Gösterdiği tarafa doğru gittim. Küçük sıradan bir lavaboydu. Ağzıma su alıp çalkaladım. Sanırım çok kanamıştı ki su yerini kana bıraktı. Daha sonra lavabodan çıkıp içeri girdim. Rüya ecza çantasını açmış bir miktar pamuk alıyordu. Yanına gidip oturdum. Bana dönüp:

+Ağzını aç. Şu pamuğu koyucam.

Dedi. Bana karşı sinirli olup olmadığını bilmiyorum. Çünkü sesi oldukça düzdü. Ağzımı açtım.
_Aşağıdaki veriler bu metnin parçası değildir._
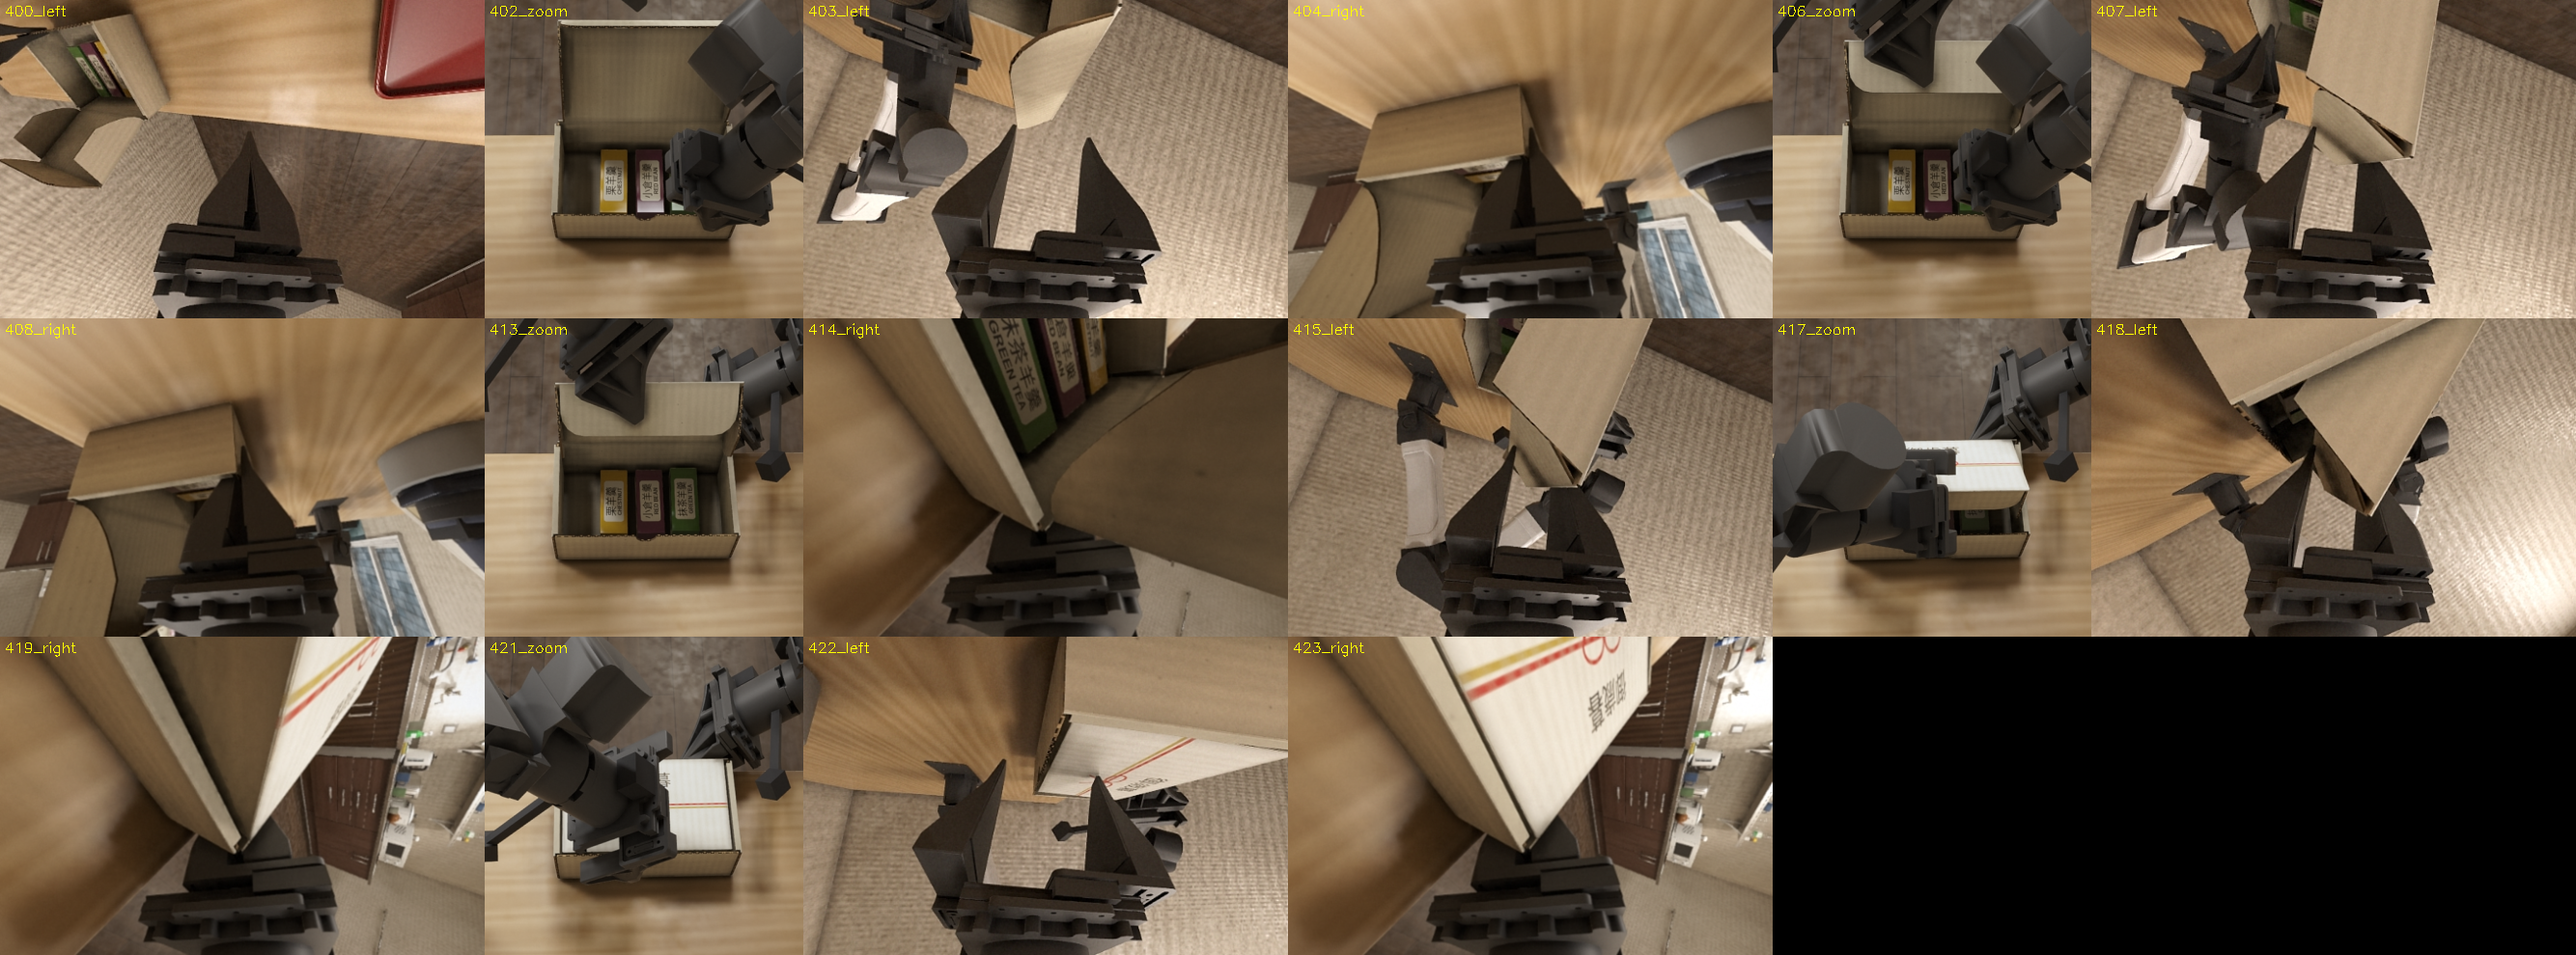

Biraz acımıştı.Rüya bana yaklaşıp yaramı temizlemeye başladı. Rüya'nın tün yüz hatlarını incelemeye başladım. Tamamen kusursuzdu. Mavi gözleri, sarıya kaçan kumral saçları ve pürüzsüz yüzüyle kusursuzluk abidesiydi. Onu incelediğimi fark edince geriye çekildi. Ağzımın içine bir parça pamuk koyduktan sonra çantasını kapıp dışarı çıktı. Nedenini bilmediğim hisler var içimde. İlk defa bir kıza karşı tuhaf hisler besliyorum. Ben böyle düşünürken dışarıdan bağırışmalar gelmeye başladı. Seslerden biri Rüya'ya aitti. Diğerini ise tam duyamadım. Bir dakika bu ses..!

-----

Yazım yanlışlarına dikkat ettik ama olabilir affola...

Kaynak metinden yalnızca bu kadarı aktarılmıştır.